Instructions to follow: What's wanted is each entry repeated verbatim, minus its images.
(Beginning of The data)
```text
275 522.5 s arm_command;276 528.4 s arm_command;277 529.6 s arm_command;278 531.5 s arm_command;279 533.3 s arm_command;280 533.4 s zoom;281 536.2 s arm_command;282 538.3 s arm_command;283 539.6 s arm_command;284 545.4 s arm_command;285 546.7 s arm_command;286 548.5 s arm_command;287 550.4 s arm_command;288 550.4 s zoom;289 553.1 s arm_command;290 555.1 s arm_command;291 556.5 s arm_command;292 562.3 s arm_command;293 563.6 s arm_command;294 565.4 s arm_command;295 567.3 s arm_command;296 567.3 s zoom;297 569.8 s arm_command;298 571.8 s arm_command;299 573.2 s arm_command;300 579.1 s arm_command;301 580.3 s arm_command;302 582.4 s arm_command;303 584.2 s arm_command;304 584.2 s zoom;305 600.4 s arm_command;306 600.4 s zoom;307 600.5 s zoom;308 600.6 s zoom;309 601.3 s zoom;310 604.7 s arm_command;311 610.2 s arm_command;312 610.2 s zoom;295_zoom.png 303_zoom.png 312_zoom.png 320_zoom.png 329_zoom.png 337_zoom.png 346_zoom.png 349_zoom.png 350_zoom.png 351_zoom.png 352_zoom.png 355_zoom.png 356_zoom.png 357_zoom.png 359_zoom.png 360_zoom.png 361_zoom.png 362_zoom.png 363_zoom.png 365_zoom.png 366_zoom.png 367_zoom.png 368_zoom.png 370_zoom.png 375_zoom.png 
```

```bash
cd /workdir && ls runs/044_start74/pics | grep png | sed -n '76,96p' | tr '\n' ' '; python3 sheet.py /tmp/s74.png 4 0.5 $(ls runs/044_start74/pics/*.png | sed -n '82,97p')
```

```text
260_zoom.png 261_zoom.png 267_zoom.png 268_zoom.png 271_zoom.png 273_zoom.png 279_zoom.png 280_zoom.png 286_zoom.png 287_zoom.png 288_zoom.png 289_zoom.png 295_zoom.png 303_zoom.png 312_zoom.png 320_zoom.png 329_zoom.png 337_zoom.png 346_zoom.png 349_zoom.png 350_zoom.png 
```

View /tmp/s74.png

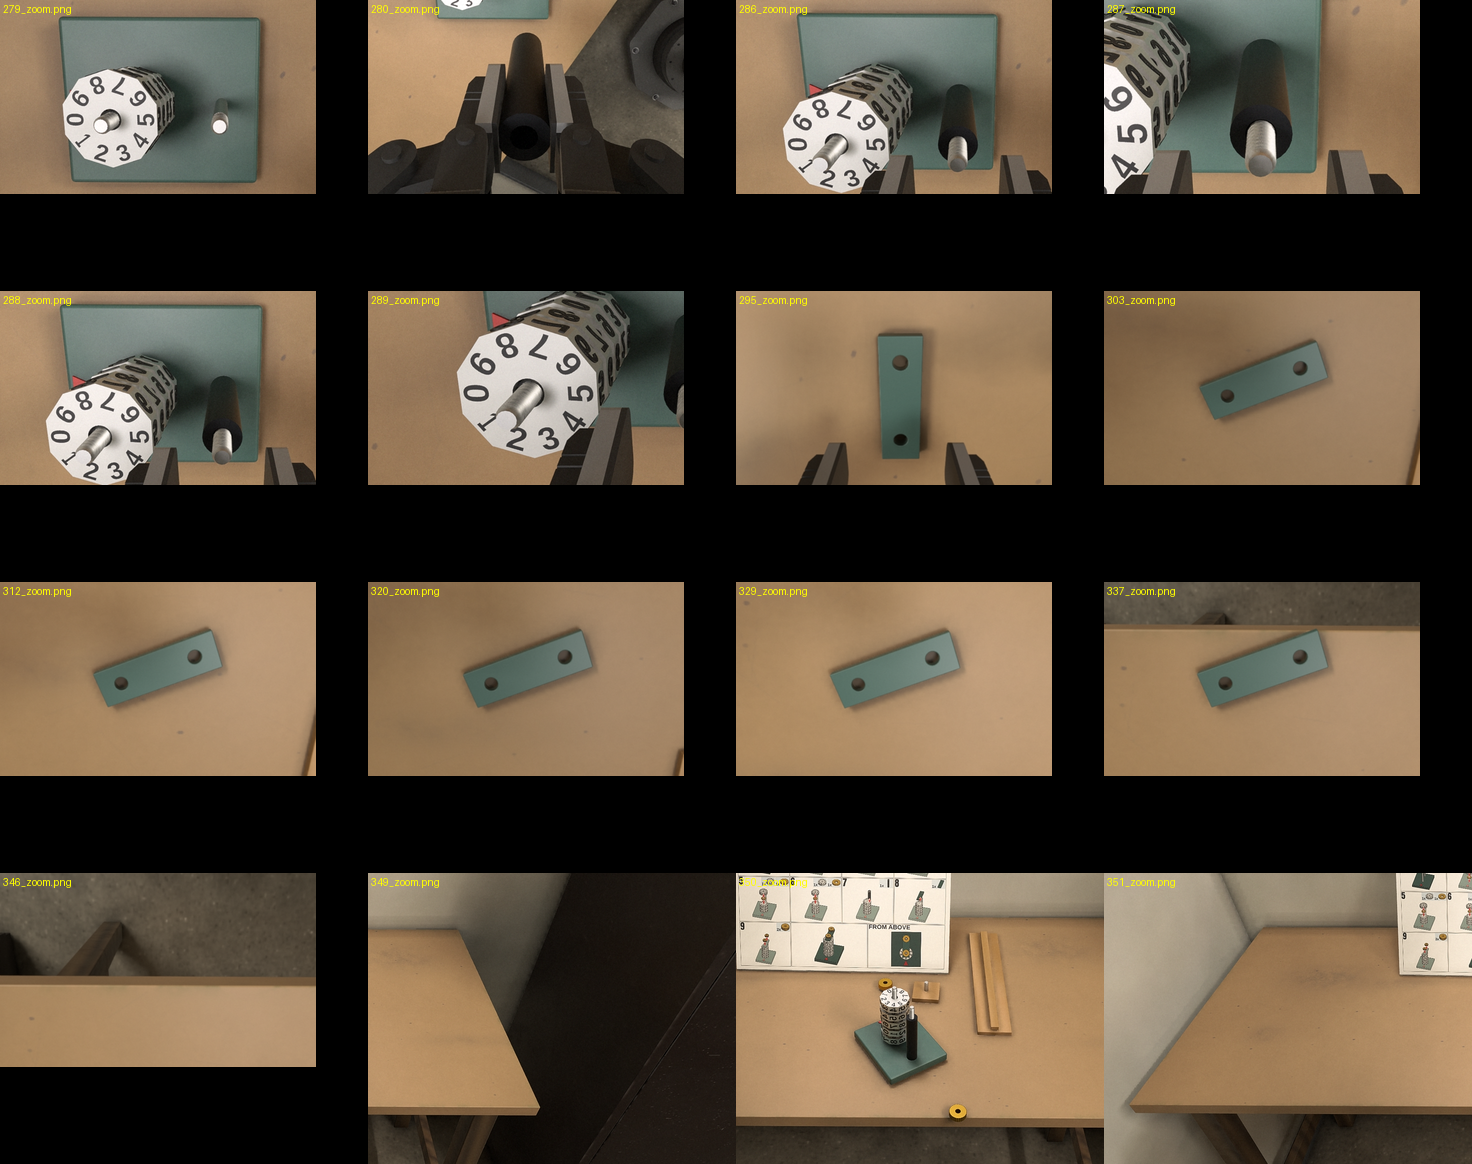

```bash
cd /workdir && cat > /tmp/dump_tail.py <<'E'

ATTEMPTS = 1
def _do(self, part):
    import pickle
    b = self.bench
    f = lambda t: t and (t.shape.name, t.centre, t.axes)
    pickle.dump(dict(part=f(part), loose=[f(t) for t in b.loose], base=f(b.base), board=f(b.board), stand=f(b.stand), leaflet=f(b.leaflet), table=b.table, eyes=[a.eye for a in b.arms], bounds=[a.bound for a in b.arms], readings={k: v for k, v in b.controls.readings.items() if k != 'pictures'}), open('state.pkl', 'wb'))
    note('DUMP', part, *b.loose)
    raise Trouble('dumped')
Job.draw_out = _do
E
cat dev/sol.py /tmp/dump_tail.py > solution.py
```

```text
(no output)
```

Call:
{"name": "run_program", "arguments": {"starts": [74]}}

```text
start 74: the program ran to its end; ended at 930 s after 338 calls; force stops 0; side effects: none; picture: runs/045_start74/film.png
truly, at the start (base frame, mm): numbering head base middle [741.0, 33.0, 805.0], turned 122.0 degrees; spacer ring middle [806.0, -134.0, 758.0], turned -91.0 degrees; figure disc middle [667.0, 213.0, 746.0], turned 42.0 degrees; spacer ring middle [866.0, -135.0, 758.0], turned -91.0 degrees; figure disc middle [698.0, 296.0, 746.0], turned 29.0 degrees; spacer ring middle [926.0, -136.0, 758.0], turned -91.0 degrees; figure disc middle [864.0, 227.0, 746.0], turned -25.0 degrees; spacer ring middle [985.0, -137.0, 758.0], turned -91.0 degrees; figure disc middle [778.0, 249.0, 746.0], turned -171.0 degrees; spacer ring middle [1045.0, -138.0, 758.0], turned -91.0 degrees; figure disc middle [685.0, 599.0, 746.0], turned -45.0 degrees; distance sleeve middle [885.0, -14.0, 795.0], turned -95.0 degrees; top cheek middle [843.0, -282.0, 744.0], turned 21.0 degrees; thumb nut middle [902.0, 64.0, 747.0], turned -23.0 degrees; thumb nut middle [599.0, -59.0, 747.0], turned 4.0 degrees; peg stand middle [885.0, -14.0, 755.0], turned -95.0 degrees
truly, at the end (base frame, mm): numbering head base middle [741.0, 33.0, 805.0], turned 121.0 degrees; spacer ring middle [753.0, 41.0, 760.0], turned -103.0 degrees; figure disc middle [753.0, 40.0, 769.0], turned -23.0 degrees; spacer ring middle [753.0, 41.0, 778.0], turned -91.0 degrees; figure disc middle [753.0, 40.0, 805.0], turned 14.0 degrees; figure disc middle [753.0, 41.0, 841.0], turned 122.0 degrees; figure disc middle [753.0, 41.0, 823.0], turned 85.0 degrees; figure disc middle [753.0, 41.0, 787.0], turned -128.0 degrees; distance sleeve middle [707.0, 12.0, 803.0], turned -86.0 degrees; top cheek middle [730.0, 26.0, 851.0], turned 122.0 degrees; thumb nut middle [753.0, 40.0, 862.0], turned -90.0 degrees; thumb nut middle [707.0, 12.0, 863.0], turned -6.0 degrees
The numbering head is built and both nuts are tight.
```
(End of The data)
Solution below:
```text
275 522.5 s arm_command;276 528.4 s arm_command;277 529.6 s arm_command;278 531.5 s arm_command;279 533.3 s arm_command;280 533.4 s zoom;281 536.2 s arm_command;282 538.3 s arm_command;283 539.6 s arm_command;284 545.4 s arm_command;285 546.7 s arm_command;286 548.5 s arm_command;287 550.4 s arm_command;288 550.4 s zoom;289 553.1 s arm_command;290 555.1 s arm_command;291 556.5 s arm_command;292 562.3 s arm_command;293 563.6 s arm_command;294 565.4 s arm_command;295 567.3 s arm_command;296 567.3 s zoom;297 569.8 s arm_command;298 571.8 s arm_command;299 573.2 s arm_command;300 579.1 s arm_command;301 580.3 s arm_command;302 582.4 s arm_command;303 584.2 s arm_command;304 584.2 s zoom;305 600.4 s arm_command;306 600.4 s zoom;307 600.5 s zoom;308 600.6 s zoom;309 601.3 s zoom;310 604.7 s arm_command;311 610.2 s arm_command;312 610.2 s zoom;295_zoom.png 303_zoom.png 312_zoom.png 320_zoom.png 329_zoom.png 337_zoom.png 346_zoom.png 349_zoom.png 350_zoom.png 351_zoom.png 352_zoom.png 355_zoom.png 356_zoom.png 357_zoom.png 359_zoom.png 360_zoom.png 361_zoom.png 362_zoom.png 363_zoom.png 365_zoom.png 366_zoom.png 367_zoom.png 368_zoom.png 370_zoom.png 375_zoom.png 
```

```bash
cd /workdir && ls runs/044_start74/pics | grep png | sed -n '76,96p' | tr '\n' ' '; python3 sheet.py /tmp/s74.png 4 0.5 $(ls runs/044_start74/pics/*.png | sed -n '82,97p')
```

```text
260_zoom.png 261_zoom.png 267_zoom.png 268_zoom.png 271_zoom.png 273_zoom.png 279_zoom.png 280_zoom.png 286_zoom.png 287_zoom.png 288_zoom.png 289_zoom.png 295_zoom.png 303_zoom.png 312_zoom.png 320_zoom.png 329_zoom.png 337_zoom.png 346_zoom.png 349_zoom.png 350_zoom.png 
```

View /tmp/s74.png


```bash
cd /workdir && cat > /tmp/dump_tail.py <<'E'

ATTEMPTS = 1
def _do(self, part):
    import pickle
    b = self.bench
    f = lambda t: t and (t.shape.name, t.centre, t.axes)
    pickle.dump(dict(part=f(part), loose=[f(t) for t in b.loose], base=f(b.base), board=f(b.board), stand=f(b.stand), leaflet=f(b.leaflet), table=b.table, eyes=[a.eye for a in b.arms], bounds=[a.bound for a in b.arms], readings={k: v for k, v in b.controls.readings.items() if k != 'pictures'}), open('state.pkl', 'wb'))
    note('DUMP', part, *b.loose)
    raise Trouble('dumped')
Job.draw_out = _do
E
cat dev/sol.py /tmp/dump_tail.py > solution.py
```

```text
(no output)
```

Call:
{"name": "run_program", "arguments": {"starts": [74]}}

```text
start 74: the program ran to its end; ended at 930 s after 338 calls; force stops 0; side effects: none; picture: runs/045_start74/film.png
truly, at the start (base frame, mm): numbering head base middle [741.0, 33.0, 805.0], turned 122.0 degrees; spacer ring middle [806.0, -134.0, 758.0], turned -91.0 degrees; figure disc middle [667.0, 213.0, 746.0], turned 42.0 degrees; spacer ring middle [866.0, -135.0, 758.0], turned -91.0 degrees; figure disc middle [698.0, 296.0, 746.0], turned 29.0 degrees; spacer ring middle [926.0, -136.0, 758.0], turned -91.0 degrees; figure disc middle [864.0, 227.0, 746.0], turned -25.0 degrees; spacer ring middle [985.0, -137.0, 758.0], turned -91.0 degrees; figure disc middle [778.0, 249.0, 746.0], turned -171.0 degrees; spacer ring middle [1045.0, -138.0, 758.0], turned -91.0 degrees; figure disc middle [685.0, 599.0, 746.0], turned -45.0 degrees; distance sleeve middle [885.0, -14.0, 795.0], turned -95.0 degrees; top cheek middle [843.0, -282.0, 744.0], turned 21.0 degrees; thumb nut middle [902.0, 64.0, 747.0], turned -23.0 degrees; thumb nut middle [599.0, -59.0, 747.0], turned 4.0 degrees; peg stand middle [885.0, -14.0, 755.0], turned -95.0 degrees
truly, at the end (base frame, mm): numbering head base middle [741.0, 33.0, 805.0], turned 121.0 degrees; spacer ring middle [753.0, 41.0, 760.0], turned -103.0 degrees; figure disc middle [753.0, 40.0, 769.0], turned -23.0 degrees; spacer ring middle [753.0, 41.0, 778.0], turned -91.0 degrees; figure disc middle [753.0, 40.0, 805.0], turned 14.0 degrees; figure disc middle [753.0, 41.0, 841.0], turned 122.0 degrees; figure disc middle [753.0, 41.0, 823.0], turned 85.0 degrees; figure disc middle [753.0, 41.0, 787.0], turned -128.0 degrees; distance sleeve middle [707.0, 12.0, 803.0], turned -86.0 degrees; top cheek middle [730.0, 26.0, 851.0], turned 122.0 degrees; thumb nut middle [753.0, 40.0, 862.0], turned -90.0 degrees; thumb nut middle [707.0, 12.0, 863.0], turned -6.0 degrees
The numbering head is built and both nuts are tight.
```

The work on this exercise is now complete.